Nonetheless, Starlog probably didn’t help itself with this special 100-page issue by basically repeating the formula of issue 100: The core of the magazine is made up of short profiles of the “200 most important people” in science fiction and fantasy. Not a bad idea, but after issue 100, not an original one, either. (It's a formula the magazine would repeat in issue #300.) The 200 referenced in that name actually refers to brief recaps of those first 100 people, then longer (though still short) profiles of VIPs 101-200.

Starlog #200
100 pages (including covers)
Cover price: $6.95

So what happened in the years since the company published Starlog 100? Quite a lot, really.

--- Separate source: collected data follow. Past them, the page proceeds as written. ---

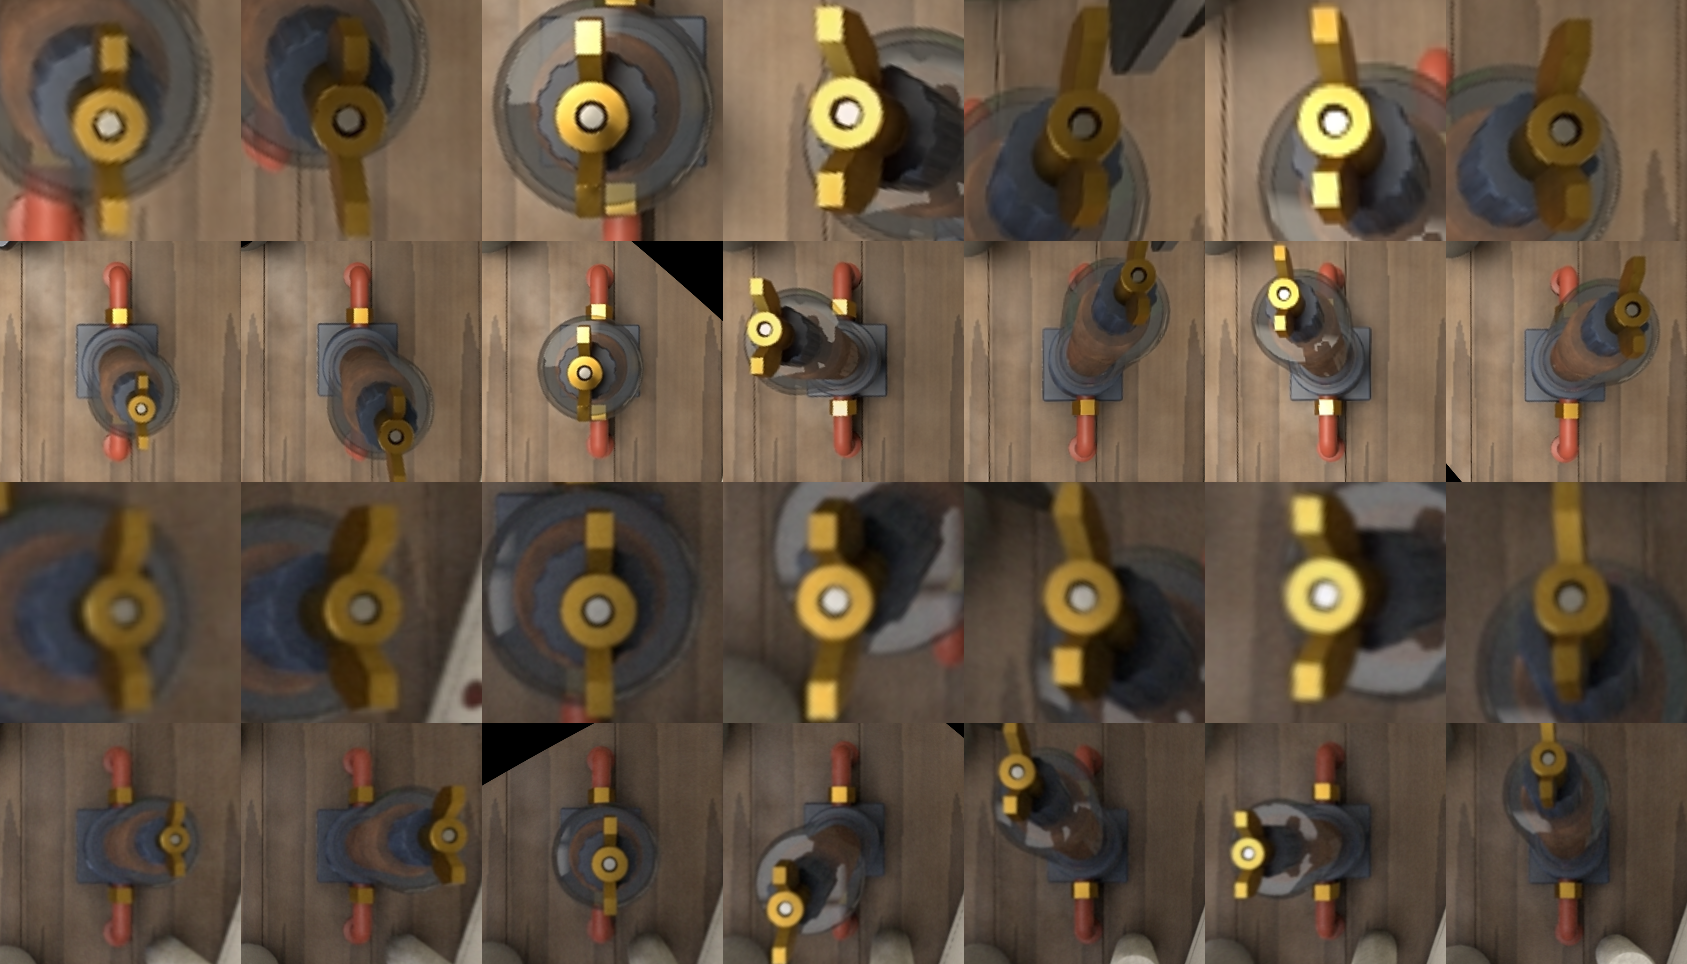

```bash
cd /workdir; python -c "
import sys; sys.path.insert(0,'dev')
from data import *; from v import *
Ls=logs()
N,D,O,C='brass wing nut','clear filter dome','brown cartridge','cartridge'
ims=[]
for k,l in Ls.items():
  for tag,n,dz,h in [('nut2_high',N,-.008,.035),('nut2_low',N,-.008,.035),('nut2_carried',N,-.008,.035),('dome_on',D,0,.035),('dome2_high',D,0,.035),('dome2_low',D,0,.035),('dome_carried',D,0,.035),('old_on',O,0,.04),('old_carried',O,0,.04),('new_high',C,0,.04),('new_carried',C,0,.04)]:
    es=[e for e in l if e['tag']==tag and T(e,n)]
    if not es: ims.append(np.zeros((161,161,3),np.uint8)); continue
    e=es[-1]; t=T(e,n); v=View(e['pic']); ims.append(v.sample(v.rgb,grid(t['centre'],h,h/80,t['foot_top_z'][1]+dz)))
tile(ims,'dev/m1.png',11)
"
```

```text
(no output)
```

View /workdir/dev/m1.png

The United States went from having basically three commercial broadcast networks plus public television and a smattering of cable to having four commercial networks plus public, lots of cable (including a science-fiction channel all to itself), burgeoning numbers of independent stations, and an expanding international market. All of that means there was greater demand for content, or, in the words of Hollywood money people, “product.” As a result, Starlog and other SF mags had a lot more genre programs (and movies) to write about.

Starlog itself had changed quite a bit over those 100 issues, though not as much as it had from issue 1 through 100. By March 1994, Starlog was still the core of a multi-title magazine publishing company, but many of those sister titles had changed. The page count of Starlog was higher, the cover price higher, the paper quality better, and many of the names on the masthead different – most significantly, arguably, was the departure from the company of co-founder Kerry O’Quinn, who had sold his share of the business and taken on a consultant's role.

The mid-1980s, when Starlog 100 was published, was a time when people weren’t sure where the economy was going. Things were still on an upswing from the brutal early 1980s recession, and that decade saw constant changes and uncertainty. But by the mid-1990s, when #200 was published, Starlog was in the middle of a solid decade of very low inflation (so no constant cover price increases every year or two) and apparently strong circulation and readership.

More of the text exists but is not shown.